The debtor filed a Chapter 7 bankruptcy petition in 2004. He listed a house with a value of $363,348 as his only asset, and claimed the $75,000 of that value was exempt under California law. Cal. Civ. Proc. Code § 704.730(a)(1). He also identified two liens encumbering the house held by Washington Mutual Bank for $147,156.52 and Lin’s Mortgage and Associates for $156,929.04. Since the sum of the two liens exceeded the claimed value of the house, the debtor alleged that the house had no equity.

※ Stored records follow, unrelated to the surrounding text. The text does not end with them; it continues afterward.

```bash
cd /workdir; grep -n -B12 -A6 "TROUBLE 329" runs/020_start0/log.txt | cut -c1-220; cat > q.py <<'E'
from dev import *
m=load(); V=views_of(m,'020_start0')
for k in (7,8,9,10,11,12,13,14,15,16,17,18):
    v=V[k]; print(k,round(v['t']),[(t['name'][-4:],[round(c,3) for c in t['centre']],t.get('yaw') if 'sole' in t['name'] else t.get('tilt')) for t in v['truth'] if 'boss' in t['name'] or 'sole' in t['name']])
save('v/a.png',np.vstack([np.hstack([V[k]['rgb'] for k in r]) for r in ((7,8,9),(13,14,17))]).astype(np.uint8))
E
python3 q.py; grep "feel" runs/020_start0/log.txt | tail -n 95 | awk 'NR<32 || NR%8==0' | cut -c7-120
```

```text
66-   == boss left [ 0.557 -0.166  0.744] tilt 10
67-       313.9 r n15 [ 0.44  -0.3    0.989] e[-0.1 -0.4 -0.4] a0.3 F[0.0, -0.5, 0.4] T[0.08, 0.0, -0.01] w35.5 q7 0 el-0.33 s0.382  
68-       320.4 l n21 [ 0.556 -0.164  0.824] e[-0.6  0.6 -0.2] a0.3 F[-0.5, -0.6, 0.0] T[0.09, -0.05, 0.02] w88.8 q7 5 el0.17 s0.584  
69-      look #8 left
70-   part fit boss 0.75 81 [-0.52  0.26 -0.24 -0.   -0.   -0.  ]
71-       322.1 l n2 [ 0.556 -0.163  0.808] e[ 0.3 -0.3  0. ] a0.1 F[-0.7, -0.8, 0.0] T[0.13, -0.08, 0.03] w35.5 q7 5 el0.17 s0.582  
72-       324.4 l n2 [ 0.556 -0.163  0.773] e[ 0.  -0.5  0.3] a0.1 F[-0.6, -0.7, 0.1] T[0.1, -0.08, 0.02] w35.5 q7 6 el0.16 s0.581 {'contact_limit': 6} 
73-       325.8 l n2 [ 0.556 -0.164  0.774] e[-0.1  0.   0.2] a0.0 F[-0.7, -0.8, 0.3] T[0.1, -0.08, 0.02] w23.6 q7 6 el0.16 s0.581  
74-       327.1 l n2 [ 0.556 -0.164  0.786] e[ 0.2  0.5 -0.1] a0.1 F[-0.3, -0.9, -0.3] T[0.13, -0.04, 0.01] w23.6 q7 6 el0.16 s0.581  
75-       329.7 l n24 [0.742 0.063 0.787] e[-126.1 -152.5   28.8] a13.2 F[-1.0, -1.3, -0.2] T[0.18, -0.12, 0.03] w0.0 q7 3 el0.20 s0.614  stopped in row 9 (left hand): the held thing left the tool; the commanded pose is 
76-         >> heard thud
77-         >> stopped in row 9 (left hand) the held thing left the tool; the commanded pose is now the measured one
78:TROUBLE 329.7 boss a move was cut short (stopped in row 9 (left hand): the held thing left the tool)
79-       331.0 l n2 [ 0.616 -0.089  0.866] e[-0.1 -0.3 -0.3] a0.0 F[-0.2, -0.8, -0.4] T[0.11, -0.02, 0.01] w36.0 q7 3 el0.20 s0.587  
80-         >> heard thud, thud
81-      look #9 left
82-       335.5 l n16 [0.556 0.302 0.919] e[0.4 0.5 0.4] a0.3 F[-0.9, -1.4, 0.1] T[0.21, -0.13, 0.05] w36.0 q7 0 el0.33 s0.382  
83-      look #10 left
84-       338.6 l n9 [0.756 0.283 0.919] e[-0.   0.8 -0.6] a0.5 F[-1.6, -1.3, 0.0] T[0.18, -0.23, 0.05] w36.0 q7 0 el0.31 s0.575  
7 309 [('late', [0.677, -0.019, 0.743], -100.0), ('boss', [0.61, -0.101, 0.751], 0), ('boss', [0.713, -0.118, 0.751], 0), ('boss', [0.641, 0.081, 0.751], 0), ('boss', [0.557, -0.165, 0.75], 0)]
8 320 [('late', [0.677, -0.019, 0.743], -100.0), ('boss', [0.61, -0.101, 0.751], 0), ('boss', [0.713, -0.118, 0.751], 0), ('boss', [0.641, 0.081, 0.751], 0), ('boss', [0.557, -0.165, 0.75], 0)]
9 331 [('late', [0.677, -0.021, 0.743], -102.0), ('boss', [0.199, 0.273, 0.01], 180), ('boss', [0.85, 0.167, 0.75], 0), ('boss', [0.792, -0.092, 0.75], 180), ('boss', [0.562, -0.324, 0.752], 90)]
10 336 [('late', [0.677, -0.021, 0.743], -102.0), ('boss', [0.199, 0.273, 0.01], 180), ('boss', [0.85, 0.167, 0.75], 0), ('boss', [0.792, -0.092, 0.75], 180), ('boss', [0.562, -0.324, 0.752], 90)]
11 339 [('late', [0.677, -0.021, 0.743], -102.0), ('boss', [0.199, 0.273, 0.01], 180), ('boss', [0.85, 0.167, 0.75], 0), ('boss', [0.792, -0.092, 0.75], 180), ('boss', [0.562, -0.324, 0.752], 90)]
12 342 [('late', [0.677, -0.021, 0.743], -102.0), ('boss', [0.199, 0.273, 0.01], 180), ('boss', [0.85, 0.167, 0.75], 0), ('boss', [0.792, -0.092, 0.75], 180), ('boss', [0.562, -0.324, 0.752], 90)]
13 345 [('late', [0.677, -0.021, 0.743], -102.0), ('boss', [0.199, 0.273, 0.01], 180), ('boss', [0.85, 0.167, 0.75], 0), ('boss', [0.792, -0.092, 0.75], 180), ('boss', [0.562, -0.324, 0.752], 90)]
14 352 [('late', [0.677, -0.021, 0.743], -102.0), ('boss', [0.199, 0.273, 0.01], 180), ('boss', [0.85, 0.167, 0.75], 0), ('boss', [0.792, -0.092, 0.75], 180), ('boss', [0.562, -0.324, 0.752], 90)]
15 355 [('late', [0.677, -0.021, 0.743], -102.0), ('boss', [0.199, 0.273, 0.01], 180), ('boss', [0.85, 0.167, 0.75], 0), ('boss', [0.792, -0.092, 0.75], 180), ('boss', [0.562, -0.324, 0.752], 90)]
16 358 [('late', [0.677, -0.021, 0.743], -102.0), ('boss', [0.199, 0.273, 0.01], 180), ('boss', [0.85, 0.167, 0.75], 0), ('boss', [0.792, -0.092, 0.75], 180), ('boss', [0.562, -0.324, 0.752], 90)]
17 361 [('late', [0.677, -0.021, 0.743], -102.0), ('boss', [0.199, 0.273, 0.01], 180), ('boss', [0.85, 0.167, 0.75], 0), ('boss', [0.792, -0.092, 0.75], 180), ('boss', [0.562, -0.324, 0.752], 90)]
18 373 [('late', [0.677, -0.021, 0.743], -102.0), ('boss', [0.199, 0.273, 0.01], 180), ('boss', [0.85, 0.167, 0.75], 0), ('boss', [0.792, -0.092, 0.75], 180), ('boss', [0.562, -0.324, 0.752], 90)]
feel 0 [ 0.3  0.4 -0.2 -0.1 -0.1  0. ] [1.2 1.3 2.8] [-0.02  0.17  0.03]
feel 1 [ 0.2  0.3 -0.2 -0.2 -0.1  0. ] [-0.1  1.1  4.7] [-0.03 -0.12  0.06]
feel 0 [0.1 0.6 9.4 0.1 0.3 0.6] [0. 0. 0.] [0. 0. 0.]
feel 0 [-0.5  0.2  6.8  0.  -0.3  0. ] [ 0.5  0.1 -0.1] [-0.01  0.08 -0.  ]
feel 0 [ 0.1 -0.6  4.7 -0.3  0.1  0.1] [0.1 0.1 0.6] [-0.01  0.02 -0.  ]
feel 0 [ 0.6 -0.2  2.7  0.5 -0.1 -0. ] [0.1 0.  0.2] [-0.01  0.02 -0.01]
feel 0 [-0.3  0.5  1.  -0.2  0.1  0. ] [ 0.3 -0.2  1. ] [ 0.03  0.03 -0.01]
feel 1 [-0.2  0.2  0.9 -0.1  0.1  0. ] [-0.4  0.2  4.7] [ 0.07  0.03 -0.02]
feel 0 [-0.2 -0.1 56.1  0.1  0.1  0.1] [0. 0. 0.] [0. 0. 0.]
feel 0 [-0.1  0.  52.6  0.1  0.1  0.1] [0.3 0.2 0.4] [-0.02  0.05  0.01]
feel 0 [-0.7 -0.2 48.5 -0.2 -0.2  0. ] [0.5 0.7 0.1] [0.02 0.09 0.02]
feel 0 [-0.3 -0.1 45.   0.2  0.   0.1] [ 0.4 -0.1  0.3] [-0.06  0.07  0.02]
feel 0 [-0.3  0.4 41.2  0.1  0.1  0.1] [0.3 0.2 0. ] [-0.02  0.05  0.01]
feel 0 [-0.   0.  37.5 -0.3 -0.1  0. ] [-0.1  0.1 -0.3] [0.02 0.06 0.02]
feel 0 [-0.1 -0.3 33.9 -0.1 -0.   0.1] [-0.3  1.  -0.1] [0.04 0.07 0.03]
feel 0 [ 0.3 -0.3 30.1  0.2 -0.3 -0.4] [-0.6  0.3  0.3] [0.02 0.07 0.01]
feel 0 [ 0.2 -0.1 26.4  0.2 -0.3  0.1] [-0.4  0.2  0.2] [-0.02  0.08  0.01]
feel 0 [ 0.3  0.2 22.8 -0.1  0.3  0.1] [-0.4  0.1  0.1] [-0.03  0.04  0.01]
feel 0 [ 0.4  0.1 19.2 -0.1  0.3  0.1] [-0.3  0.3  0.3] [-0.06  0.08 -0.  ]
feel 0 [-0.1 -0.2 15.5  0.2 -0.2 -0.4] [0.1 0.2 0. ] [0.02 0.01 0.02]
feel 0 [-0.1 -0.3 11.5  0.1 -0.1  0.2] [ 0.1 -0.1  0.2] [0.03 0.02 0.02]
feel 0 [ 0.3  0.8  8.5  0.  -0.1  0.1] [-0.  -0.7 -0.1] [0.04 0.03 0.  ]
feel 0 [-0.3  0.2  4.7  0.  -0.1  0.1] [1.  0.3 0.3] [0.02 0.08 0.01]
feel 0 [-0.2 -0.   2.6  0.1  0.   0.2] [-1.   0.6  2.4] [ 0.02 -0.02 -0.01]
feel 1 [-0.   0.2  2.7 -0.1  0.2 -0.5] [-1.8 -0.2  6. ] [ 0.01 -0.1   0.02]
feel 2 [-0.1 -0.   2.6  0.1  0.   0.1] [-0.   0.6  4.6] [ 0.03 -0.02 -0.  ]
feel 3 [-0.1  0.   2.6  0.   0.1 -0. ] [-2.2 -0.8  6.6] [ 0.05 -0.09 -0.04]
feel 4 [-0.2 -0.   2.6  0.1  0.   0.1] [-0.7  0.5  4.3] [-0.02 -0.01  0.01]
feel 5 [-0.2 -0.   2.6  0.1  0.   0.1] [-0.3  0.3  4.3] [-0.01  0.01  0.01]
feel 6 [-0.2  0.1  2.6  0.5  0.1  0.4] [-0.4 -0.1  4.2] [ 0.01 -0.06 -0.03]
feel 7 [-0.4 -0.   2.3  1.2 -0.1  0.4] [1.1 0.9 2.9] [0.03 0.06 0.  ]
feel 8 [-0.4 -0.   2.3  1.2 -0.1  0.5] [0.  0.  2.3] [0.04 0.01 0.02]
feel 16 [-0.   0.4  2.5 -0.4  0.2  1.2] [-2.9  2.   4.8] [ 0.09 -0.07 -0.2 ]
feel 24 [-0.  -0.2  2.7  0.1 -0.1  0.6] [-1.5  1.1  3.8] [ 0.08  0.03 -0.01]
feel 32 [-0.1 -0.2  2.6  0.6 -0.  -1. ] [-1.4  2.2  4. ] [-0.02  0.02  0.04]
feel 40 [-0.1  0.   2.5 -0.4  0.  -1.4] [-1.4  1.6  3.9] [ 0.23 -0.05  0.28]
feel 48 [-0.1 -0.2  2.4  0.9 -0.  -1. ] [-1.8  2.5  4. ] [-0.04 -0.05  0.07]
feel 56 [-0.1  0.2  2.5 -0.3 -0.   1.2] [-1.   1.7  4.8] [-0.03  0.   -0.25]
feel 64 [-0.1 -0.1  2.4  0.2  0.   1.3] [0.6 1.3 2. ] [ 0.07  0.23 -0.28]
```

The trustee filed an adversary proceeding several months later, claiming that the second lien was fraudulent. An individual named Lili Lin, who claimed to be the beneficiary of the deed of trust to Lin’s Mortgage and Associates, tied the case up in litigation for about five years. The bankruptcy court ruled in 2009 that the loan from Lin was a “fiction” meant to enable the debtor to keep the house. Law, slip op. at 3. It further found that the trustee had incurred over $500,000 in attorney’s fees, and it granted the trustee’s motion to “surcharge” the debtor’s $75,000 exemption to put towards those fees. Id. at 4.

The Bankruptcy Appellate Panel (BAP) and the Ninth Circuit Court of Appeals affirmed the bankruptcy court’s ruling. The BAP cited Latman v. Burdette, 366 F.3d 774 (9th Cir. 2004), which held that a bankruptcy court is permitted in certain situations, including fraud by the debtor, to “equitably surcharge a debtor’s statutory exemptions.” Law, slip op. at 4, quoting Latman, 366 F.3d at 786. The BAP also noted that other circuits held differing views. The Tenth Circuit, for example, held in In re Scrivner, 535 F.3d 1258, 1263-64 (10th Cir. 2008), that allowing a trustee to surcharge exempt assets was inconsistent with other provisions of the Bankruptcy Code. The Supreme Court granted certiorari.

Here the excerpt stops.